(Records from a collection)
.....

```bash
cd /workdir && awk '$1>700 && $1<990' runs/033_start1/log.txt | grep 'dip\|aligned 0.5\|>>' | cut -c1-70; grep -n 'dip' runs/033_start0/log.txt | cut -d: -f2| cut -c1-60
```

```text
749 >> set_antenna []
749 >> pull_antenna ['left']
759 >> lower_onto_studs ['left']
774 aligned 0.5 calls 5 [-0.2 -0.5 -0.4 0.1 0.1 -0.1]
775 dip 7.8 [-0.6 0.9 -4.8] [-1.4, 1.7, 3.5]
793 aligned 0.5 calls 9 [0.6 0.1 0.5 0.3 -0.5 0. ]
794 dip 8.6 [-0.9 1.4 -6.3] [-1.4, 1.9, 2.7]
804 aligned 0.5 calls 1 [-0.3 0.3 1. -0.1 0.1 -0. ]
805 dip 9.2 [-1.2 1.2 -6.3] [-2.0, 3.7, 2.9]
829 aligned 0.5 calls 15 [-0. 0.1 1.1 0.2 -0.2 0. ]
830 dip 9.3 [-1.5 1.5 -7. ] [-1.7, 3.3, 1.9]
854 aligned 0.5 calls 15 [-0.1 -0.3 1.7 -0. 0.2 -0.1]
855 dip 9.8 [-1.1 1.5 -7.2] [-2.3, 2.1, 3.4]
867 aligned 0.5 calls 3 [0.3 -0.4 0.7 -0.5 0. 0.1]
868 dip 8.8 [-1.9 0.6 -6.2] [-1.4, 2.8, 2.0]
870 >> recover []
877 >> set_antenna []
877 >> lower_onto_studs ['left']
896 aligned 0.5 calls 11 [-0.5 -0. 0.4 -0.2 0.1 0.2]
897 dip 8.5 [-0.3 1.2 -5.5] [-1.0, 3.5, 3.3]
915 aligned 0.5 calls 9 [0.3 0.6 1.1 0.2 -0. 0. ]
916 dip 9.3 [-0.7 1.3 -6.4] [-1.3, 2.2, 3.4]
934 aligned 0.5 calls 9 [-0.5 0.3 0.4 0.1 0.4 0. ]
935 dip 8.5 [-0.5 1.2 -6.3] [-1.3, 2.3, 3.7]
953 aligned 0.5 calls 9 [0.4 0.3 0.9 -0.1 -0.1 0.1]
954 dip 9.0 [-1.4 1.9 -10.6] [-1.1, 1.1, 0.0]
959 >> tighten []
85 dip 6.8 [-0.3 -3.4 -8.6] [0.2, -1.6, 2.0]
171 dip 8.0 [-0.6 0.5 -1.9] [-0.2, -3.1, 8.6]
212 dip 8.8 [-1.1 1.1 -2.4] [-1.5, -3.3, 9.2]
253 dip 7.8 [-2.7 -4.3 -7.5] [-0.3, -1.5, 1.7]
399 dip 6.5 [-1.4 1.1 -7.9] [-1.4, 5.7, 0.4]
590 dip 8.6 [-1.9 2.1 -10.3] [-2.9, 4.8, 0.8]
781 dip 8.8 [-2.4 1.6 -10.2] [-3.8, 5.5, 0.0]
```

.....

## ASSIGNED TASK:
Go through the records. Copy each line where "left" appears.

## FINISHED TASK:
749 >> pull_antenna ['left']
759 >> lower_onto_studs ['left']
877 >> lower_onto_studs ['left']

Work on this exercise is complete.